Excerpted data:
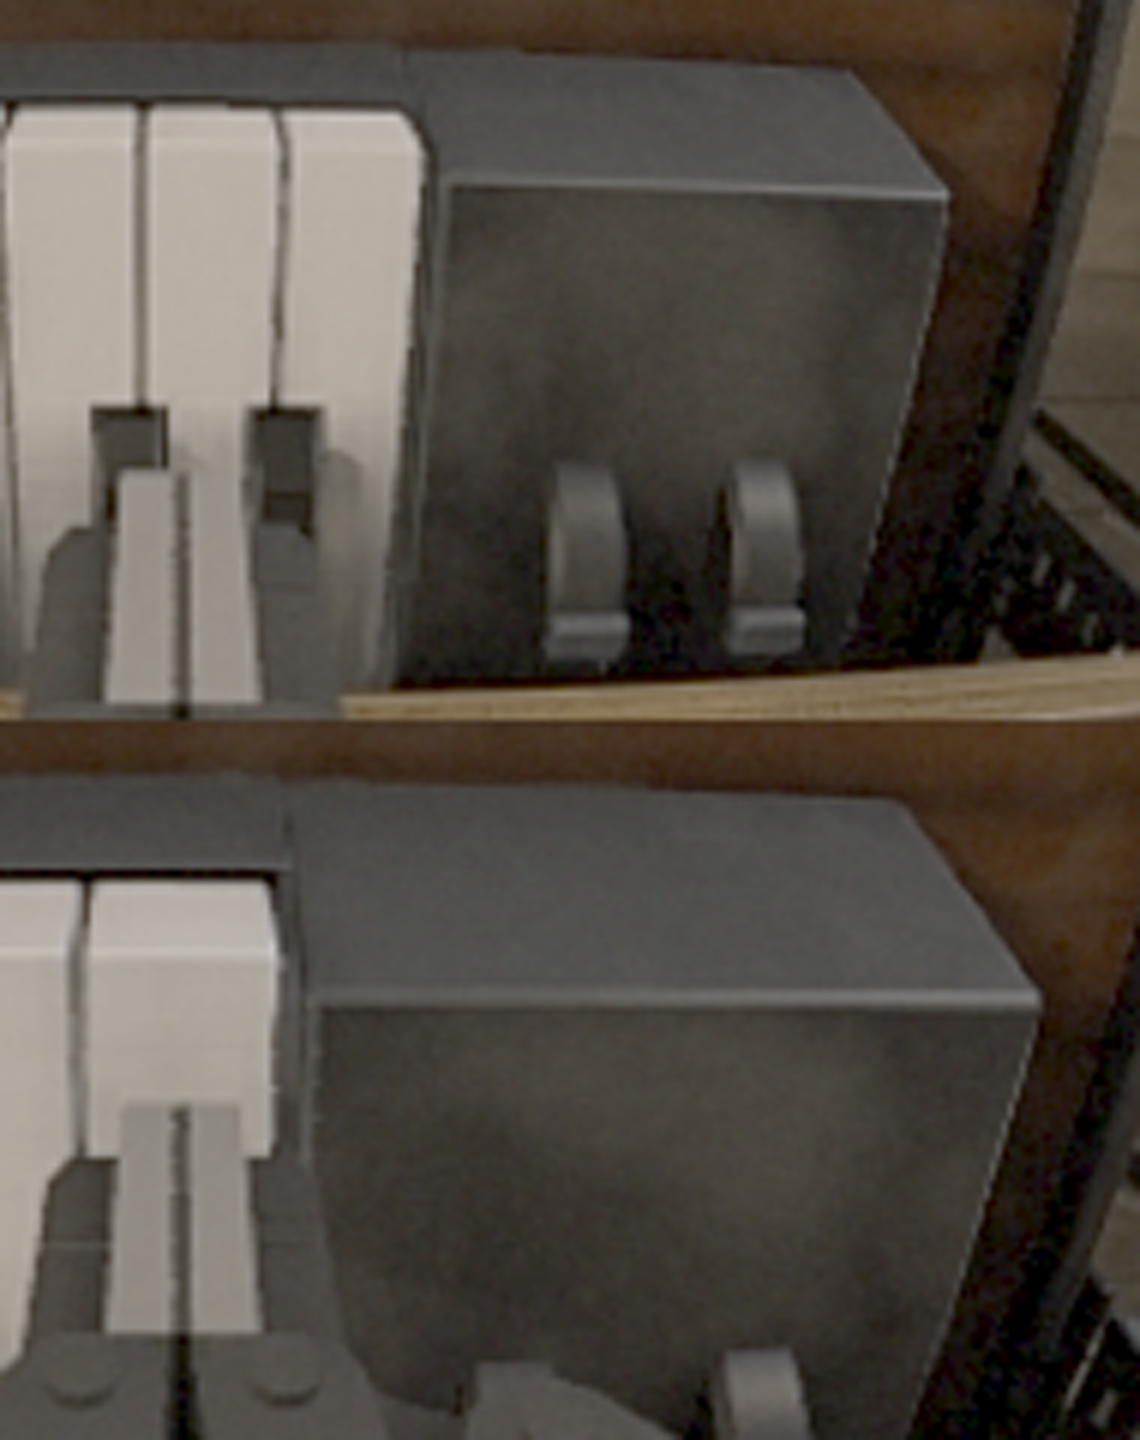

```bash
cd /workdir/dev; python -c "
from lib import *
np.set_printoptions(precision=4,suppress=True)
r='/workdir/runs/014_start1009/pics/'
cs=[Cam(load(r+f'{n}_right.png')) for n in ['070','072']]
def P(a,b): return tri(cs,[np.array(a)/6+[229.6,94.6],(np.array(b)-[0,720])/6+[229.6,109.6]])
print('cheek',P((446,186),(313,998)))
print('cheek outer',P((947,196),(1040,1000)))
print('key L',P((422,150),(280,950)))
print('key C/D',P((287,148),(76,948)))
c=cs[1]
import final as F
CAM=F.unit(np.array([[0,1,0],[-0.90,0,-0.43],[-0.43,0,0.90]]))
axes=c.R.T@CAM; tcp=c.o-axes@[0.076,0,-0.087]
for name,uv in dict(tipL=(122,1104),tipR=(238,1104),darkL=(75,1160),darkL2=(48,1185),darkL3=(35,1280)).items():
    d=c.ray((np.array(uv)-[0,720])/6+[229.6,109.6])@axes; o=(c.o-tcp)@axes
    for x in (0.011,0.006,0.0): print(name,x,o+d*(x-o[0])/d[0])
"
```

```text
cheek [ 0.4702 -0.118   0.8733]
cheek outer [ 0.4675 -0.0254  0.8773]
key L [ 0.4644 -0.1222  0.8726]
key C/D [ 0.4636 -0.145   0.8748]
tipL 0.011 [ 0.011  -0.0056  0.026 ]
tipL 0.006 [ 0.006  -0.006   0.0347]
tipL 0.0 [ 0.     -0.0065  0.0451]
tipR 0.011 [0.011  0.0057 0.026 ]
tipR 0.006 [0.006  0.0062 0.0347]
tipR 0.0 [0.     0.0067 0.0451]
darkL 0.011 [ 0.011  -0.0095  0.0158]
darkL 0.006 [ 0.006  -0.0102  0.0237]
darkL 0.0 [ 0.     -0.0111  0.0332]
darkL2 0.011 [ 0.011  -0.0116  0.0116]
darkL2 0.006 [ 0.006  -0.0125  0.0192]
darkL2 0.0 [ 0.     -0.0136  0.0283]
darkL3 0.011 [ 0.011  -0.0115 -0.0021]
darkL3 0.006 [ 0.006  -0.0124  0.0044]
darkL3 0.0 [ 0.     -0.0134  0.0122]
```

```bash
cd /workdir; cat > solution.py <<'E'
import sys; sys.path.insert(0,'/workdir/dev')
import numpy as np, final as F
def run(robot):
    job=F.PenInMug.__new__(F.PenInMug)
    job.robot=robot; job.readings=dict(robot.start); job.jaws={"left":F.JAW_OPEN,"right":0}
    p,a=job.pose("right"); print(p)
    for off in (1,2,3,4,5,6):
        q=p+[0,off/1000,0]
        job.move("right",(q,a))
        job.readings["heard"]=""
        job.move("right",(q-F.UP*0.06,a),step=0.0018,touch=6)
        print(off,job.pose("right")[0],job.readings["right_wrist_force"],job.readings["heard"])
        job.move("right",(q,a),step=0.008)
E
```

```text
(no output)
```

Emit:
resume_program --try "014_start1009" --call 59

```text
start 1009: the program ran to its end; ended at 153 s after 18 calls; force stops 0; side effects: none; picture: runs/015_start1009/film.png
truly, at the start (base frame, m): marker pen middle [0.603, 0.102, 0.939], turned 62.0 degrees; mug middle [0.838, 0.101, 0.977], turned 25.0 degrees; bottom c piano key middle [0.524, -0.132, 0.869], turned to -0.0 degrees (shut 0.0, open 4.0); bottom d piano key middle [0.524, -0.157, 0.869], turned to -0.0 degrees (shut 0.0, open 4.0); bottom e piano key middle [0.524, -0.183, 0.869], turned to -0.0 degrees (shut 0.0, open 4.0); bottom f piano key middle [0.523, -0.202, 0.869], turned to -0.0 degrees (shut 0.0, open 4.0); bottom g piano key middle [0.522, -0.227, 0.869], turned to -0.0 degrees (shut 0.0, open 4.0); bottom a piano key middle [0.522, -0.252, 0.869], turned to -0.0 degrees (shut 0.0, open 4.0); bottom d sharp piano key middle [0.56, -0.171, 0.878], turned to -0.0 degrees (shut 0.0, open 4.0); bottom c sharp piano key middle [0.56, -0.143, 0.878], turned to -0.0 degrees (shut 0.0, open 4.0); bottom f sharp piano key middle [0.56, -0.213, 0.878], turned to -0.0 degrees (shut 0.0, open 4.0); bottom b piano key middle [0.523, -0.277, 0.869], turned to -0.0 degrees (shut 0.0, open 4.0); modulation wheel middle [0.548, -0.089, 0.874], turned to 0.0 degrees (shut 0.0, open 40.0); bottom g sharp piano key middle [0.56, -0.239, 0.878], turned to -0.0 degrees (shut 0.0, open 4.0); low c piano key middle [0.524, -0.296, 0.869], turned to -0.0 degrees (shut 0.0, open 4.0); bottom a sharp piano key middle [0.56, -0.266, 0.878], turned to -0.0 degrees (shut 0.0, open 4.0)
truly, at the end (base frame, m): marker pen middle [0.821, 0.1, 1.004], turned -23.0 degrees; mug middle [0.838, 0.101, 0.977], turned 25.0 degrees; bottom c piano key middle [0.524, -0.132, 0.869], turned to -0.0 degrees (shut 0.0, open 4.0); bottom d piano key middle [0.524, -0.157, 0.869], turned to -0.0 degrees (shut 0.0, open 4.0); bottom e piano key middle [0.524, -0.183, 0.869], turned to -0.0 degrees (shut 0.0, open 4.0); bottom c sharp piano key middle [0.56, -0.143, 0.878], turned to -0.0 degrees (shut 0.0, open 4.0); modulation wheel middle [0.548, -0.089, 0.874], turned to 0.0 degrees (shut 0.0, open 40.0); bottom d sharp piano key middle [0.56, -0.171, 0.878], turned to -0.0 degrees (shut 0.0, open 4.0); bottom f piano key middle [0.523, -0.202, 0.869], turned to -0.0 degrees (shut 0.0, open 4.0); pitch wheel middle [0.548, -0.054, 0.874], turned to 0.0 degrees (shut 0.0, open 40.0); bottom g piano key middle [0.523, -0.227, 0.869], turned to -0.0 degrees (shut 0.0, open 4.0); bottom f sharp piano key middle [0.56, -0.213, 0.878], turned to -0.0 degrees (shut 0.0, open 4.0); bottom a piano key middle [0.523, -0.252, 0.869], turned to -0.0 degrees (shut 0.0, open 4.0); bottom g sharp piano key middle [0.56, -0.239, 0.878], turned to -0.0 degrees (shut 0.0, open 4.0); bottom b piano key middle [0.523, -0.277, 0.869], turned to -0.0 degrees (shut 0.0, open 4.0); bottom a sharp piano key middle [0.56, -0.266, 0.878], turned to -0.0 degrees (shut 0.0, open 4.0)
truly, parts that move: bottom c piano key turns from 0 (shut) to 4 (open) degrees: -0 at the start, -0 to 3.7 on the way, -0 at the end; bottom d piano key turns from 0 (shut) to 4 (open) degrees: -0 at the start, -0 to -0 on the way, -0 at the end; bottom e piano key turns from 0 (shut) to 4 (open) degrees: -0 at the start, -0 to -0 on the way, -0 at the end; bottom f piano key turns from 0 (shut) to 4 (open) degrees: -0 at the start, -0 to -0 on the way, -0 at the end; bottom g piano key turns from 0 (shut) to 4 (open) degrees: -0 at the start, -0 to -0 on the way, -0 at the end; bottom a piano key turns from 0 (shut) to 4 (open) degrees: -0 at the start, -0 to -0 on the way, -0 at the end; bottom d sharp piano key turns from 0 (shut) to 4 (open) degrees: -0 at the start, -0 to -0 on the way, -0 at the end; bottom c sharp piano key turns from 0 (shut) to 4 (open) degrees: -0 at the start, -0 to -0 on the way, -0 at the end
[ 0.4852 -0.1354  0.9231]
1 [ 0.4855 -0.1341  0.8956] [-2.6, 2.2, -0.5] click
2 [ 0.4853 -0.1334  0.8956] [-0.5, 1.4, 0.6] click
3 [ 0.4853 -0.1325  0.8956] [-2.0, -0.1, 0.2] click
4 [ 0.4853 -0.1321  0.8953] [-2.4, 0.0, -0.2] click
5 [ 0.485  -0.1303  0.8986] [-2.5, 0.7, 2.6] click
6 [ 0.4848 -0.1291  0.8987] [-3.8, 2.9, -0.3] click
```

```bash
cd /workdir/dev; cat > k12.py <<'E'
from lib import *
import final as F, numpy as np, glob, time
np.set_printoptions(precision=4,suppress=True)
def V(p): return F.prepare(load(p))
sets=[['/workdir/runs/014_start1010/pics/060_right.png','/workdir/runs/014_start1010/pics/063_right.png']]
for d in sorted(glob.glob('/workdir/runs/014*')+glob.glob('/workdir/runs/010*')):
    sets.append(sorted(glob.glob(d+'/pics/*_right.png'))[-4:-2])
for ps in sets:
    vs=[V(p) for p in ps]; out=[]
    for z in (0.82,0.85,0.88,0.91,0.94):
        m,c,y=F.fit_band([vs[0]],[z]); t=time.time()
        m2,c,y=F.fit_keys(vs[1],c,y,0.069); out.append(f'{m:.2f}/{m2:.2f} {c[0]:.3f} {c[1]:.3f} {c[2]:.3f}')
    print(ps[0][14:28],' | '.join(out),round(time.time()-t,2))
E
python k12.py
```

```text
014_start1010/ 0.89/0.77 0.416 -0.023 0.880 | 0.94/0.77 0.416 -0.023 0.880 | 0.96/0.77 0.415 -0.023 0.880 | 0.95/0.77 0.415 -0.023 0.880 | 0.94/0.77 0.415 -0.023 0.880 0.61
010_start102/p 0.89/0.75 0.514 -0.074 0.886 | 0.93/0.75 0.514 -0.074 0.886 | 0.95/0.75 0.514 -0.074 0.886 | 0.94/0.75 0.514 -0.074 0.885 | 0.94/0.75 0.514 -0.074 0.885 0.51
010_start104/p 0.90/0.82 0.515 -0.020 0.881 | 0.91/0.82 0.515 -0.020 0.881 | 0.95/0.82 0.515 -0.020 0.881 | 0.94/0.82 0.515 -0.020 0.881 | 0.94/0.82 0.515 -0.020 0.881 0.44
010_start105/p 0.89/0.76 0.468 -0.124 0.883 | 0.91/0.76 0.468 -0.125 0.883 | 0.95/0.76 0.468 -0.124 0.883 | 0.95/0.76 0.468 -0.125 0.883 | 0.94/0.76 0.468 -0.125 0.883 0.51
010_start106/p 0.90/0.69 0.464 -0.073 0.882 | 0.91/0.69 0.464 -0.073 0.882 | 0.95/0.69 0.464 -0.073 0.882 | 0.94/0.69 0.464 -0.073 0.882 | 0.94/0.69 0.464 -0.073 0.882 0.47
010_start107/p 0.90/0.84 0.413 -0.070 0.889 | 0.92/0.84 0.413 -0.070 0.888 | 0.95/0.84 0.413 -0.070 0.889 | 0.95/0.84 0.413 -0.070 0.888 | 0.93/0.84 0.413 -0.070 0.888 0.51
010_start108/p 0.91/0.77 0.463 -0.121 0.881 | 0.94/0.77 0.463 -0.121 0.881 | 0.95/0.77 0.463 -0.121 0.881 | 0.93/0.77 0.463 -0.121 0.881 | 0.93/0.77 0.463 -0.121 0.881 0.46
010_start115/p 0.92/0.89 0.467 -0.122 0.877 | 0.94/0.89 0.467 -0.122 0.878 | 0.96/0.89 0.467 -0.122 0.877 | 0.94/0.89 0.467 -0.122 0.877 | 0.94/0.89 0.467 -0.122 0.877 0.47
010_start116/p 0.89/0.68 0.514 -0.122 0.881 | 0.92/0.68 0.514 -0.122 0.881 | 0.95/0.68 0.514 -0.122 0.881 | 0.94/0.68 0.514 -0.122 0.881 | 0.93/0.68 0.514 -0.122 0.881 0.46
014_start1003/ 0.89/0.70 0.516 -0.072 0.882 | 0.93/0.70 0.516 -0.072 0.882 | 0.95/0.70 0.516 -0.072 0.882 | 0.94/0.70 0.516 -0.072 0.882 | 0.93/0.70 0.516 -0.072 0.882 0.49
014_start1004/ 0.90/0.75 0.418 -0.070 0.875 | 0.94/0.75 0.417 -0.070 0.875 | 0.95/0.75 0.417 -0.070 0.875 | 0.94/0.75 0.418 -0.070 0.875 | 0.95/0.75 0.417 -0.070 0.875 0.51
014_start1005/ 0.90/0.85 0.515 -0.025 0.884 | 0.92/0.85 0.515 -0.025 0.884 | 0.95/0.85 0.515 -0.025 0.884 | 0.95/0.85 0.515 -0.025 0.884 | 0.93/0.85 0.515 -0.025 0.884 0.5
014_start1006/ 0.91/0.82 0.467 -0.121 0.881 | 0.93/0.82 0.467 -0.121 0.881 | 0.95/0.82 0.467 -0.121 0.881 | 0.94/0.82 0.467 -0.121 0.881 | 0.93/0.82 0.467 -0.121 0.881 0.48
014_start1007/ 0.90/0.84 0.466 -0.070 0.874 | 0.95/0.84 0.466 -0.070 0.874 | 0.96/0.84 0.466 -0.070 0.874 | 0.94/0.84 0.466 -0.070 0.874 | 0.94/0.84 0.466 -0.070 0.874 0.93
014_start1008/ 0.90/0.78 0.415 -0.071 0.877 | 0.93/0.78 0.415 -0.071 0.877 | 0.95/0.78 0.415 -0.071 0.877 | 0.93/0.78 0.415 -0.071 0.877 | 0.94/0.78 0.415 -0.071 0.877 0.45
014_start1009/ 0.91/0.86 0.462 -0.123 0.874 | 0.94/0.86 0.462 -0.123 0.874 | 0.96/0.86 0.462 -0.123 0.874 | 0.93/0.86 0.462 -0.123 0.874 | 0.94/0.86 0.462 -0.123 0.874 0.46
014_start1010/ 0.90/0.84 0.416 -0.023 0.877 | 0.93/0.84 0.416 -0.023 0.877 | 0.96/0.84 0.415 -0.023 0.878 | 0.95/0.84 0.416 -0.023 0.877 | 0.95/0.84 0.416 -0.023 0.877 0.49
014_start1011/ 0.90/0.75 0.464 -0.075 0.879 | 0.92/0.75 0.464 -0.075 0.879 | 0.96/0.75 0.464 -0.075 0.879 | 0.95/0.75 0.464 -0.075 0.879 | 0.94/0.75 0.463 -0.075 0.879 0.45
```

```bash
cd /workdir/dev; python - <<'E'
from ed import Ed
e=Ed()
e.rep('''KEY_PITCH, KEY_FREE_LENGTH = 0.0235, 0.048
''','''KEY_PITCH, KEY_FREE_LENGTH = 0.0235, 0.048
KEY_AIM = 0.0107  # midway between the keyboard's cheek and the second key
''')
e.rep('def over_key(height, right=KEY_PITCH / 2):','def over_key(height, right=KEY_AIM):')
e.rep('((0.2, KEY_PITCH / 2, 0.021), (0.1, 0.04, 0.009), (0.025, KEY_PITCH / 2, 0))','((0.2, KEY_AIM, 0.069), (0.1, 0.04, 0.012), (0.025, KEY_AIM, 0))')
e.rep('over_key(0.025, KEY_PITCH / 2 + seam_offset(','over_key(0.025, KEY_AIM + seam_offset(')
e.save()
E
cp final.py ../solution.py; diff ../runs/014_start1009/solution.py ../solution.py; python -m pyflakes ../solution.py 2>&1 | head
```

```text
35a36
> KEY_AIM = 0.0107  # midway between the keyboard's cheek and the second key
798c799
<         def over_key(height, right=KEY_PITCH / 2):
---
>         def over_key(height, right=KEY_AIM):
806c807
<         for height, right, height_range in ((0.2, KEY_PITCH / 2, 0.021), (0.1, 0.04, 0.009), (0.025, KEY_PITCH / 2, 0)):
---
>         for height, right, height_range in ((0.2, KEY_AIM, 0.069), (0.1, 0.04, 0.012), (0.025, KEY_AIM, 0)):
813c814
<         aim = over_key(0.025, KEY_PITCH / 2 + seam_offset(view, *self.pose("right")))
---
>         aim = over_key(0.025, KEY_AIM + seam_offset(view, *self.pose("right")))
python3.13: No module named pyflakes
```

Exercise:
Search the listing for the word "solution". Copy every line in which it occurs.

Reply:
cd /workdir; cat > solution.py <<'E'
cp final.py ../solution.py; diff ../runs/014_start1009/solution.py ../solution.py; python -m pyflakes ../solution.py 2>&1 | head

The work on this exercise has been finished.